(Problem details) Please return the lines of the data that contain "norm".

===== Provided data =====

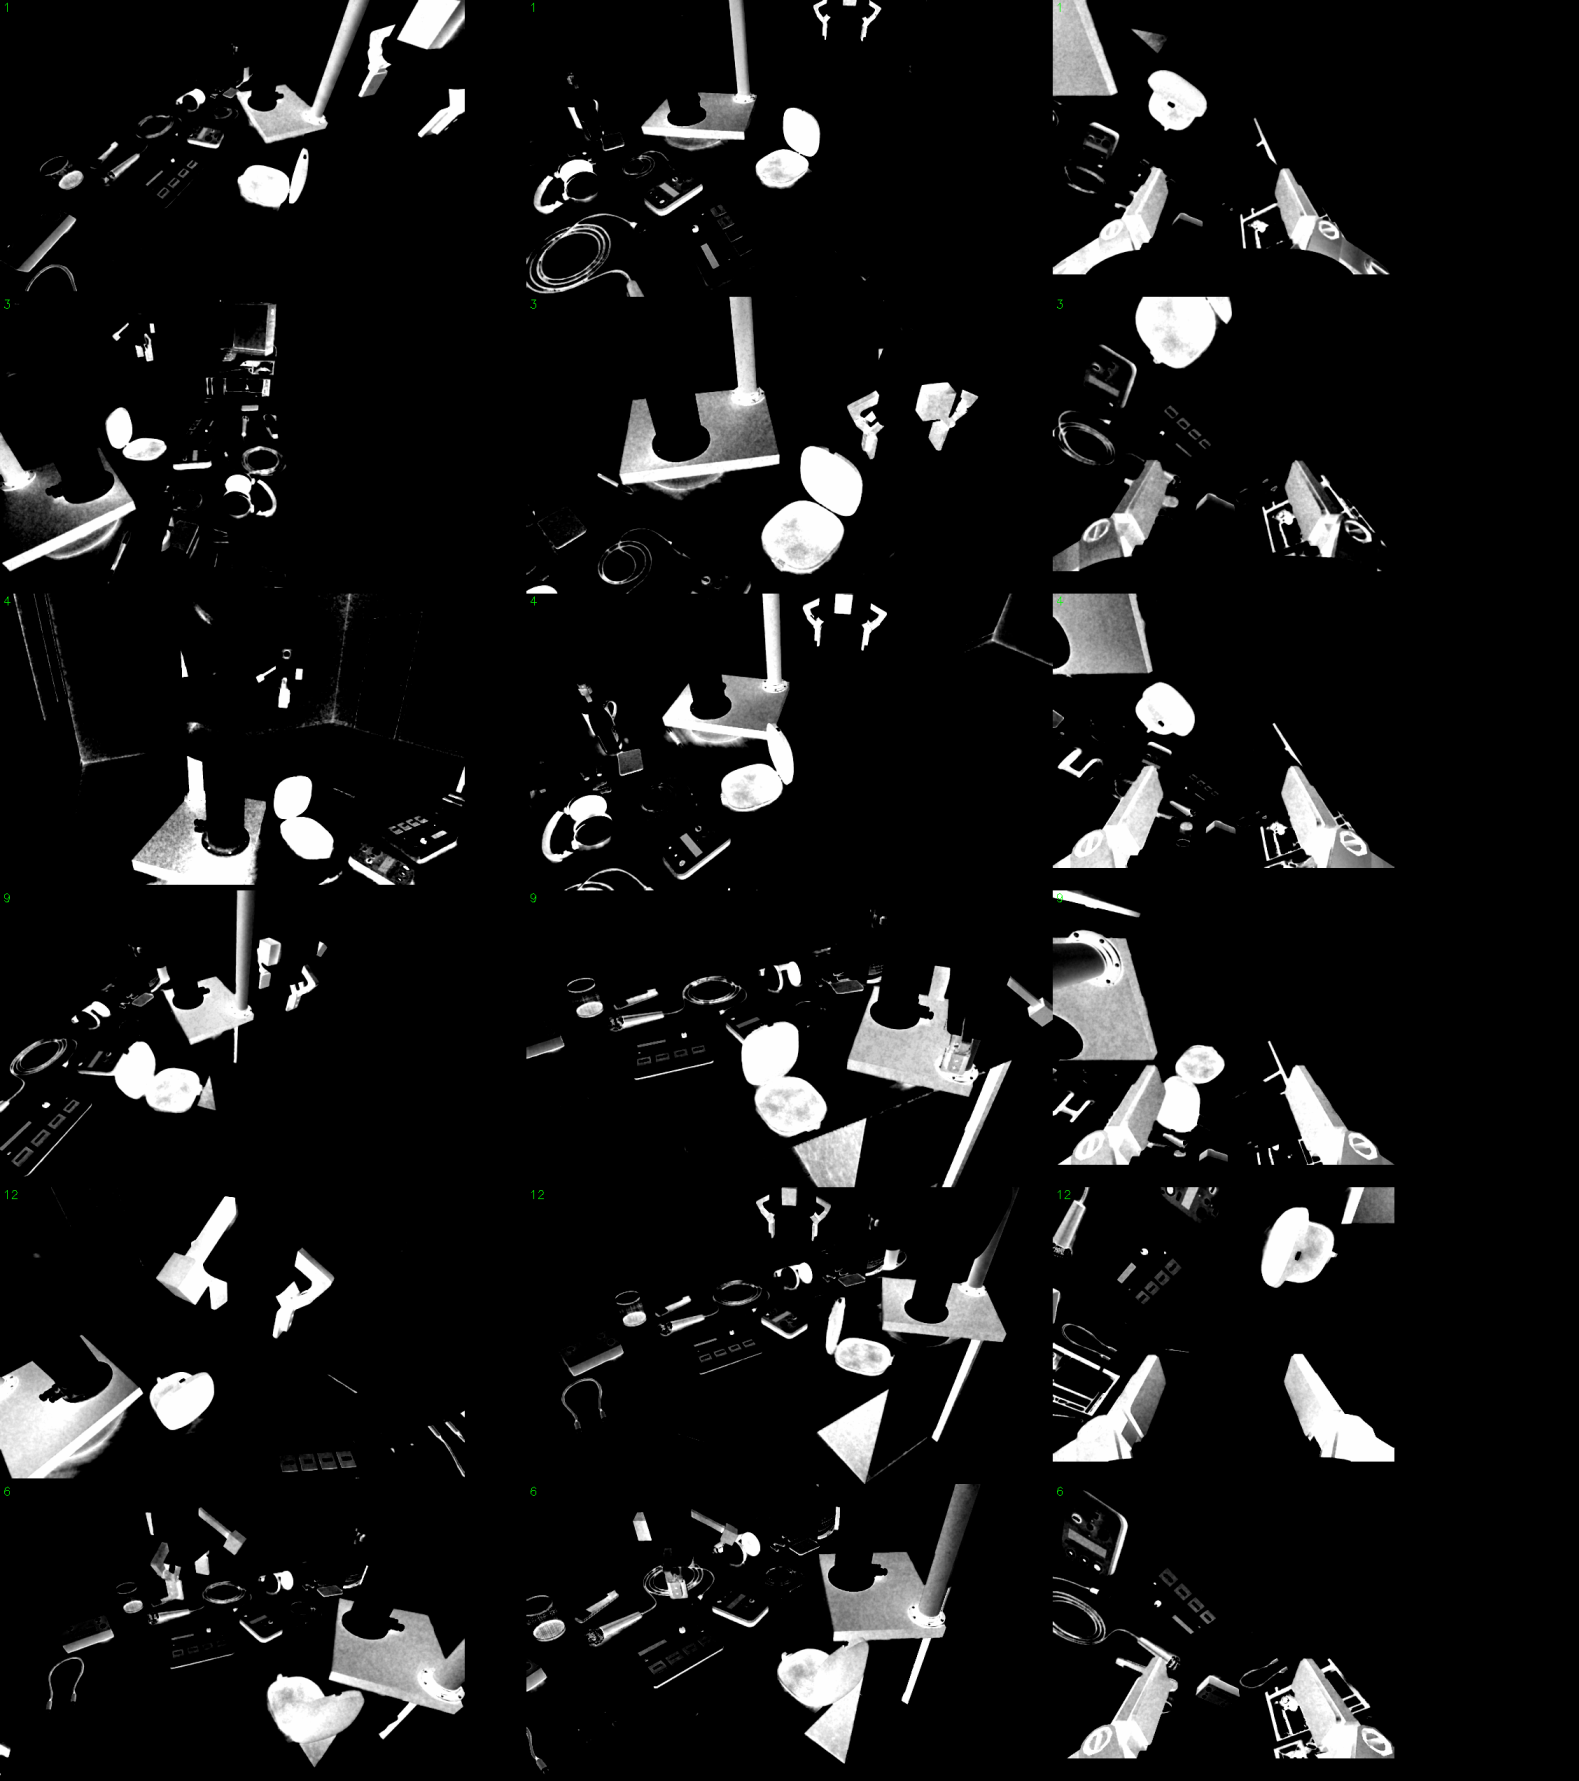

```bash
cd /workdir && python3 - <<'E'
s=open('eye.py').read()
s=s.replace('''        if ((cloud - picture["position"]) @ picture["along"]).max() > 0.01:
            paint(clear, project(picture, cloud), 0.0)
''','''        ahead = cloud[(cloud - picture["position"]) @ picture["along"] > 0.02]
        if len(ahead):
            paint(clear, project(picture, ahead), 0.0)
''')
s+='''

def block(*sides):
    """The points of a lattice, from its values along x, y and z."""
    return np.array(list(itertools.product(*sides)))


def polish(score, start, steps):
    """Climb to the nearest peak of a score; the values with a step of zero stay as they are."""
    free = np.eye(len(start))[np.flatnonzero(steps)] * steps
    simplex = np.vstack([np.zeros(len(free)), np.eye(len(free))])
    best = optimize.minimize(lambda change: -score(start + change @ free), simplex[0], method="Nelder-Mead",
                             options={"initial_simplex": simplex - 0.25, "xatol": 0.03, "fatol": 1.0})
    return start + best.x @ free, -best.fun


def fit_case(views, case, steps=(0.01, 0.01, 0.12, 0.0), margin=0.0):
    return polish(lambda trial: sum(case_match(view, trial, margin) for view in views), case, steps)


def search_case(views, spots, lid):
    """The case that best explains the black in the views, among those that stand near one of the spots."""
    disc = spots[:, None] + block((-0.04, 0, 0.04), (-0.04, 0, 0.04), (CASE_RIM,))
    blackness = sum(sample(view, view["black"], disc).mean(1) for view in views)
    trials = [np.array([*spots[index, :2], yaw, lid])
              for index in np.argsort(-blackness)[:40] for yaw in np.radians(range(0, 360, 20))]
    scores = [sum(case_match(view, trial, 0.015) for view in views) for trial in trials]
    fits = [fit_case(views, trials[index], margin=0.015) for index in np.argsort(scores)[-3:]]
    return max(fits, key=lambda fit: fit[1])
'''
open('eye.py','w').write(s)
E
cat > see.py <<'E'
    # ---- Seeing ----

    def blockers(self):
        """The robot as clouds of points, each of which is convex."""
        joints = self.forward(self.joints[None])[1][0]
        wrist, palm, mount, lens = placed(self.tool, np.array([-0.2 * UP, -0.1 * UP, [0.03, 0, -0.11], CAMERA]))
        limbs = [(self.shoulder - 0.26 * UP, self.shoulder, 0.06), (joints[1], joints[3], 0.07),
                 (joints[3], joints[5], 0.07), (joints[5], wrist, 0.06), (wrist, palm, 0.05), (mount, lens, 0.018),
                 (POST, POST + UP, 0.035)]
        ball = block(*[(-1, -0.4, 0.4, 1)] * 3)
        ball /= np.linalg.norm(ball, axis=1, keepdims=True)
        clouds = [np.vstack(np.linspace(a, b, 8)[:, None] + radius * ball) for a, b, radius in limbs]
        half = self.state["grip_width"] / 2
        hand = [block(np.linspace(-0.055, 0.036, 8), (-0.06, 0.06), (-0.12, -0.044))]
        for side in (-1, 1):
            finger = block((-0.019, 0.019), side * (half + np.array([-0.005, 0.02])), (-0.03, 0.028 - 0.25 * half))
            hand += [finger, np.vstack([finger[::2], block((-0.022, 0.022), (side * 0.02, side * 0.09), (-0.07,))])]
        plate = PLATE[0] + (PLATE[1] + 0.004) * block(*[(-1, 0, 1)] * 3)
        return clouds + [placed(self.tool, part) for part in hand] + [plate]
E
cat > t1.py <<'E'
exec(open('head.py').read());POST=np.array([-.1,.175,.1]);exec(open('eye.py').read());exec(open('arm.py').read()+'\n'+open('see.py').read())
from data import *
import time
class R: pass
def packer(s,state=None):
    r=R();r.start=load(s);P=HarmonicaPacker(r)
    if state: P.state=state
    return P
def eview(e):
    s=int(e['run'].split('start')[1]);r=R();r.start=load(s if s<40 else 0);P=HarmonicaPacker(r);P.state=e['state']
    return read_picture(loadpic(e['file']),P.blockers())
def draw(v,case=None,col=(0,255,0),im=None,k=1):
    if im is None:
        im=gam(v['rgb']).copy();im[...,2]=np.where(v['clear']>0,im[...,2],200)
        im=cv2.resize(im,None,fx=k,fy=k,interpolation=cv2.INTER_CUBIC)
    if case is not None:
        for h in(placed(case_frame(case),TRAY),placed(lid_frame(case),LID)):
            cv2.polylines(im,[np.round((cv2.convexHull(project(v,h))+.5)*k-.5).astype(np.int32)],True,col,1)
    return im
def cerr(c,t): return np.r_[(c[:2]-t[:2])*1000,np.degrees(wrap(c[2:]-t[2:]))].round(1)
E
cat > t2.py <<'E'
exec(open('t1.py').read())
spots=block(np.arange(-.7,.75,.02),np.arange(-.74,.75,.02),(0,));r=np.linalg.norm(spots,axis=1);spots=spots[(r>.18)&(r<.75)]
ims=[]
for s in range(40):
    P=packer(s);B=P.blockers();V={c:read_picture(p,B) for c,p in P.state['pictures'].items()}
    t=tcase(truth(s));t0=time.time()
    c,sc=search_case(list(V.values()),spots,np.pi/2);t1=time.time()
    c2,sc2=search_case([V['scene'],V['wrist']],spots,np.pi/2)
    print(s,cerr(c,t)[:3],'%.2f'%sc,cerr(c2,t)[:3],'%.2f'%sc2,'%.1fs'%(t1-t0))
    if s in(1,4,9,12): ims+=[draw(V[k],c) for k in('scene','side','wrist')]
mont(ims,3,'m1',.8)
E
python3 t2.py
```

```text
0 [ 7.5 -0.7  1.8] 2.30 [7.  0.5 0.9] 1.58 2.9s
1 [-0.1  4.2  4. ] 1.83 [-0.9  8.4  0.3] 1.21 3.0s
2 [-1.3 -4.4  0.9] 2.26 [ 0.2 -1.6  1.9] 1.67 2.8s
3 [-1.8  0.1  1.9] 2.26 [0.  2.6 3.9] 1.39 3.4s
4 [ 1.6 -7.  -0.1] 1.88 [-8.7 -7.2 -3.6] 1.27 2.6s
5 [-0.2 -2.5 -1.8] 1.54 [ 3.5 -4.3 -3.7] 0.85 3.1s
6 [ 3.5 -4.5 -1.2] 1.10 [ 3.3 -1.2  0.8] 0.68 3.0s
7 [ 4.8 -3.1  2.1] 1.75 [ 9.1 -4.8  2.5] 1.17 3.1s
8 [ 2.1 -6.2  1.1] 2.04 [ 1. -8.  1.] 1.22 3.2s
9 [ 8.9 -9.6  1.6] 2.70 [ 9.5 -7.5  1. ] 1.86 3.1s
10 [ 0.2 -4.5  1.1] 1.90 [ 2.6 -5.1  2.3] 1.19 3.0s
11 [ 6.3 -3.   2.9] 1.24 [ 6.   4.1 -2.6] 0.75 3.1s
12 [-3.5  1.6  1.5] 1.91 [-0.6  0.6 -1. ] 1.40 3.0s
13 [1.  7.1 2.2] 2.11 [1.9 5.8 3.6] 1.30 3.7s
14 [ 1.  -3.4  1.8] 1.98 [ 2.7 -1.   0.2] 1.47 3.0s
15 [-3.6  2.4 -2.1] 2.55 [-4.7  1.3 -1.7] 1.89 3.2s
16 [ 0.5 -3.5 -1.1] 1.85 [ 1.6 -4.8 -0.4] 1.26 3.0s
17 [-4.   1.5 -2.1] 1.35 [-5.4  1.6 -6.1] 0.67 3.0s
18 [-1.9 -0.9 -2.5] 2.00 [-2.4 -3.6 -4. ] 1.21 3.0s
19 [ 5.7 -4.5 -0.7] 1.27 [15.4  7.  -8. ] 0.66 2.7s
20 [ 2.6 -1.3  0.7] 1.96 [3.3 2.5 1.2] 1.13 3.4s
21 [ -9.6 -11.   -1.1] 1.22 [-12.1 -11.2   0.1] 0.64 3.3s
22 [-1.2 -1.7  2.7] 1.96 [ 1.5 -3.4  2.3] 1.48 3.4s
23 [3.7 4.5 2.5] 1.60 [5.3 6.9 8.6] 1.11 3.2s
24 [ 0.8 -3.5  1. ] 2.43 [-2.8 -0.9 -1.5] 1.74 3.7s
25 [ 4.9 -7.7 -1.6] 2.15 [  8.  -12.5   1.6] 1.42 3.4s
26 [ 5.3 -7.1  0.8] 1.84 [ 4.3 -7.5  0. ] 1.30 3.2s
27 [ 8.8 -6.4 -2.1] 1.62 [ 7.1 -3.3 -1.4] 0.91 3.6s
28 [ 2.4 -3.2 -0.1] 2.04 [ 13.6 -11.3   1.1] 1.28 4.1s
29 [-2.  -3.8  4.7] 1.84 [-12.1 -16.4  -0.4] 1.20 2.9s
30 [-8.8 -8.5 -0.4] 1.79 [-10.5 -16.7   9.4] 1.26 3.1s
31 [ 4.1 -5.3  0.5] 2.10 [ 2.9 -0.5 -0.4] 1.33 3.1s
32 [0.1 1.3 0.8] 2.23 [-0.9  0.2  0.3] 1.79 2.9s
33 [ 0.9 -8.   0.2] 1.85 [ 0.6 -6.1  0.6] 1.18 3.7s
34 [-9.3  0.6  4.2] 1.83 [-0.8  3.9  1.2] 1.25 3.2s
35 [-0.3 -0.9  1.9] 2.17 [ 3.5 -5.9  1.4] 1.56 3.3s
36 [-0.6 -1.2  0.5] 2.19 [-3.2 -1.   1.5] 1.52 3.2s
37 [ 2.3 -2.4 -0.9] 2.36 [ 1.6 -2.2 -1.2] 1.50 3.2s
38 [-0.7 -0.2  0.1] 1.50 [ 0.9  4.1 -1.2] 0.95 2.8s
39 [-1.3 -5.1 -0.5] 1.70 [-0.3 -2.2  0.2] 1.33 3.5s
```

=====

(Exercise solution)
        ball /= np.linalg.norm(ball, axis=1, keepdims=True)
spots=block(np.arange(-.7,.75,.02),np.arange(-.74,.75,.02),(0,));r=np.linalg.norm(spots,axis=1);spots=spots[(r>.18)&(r<.75)]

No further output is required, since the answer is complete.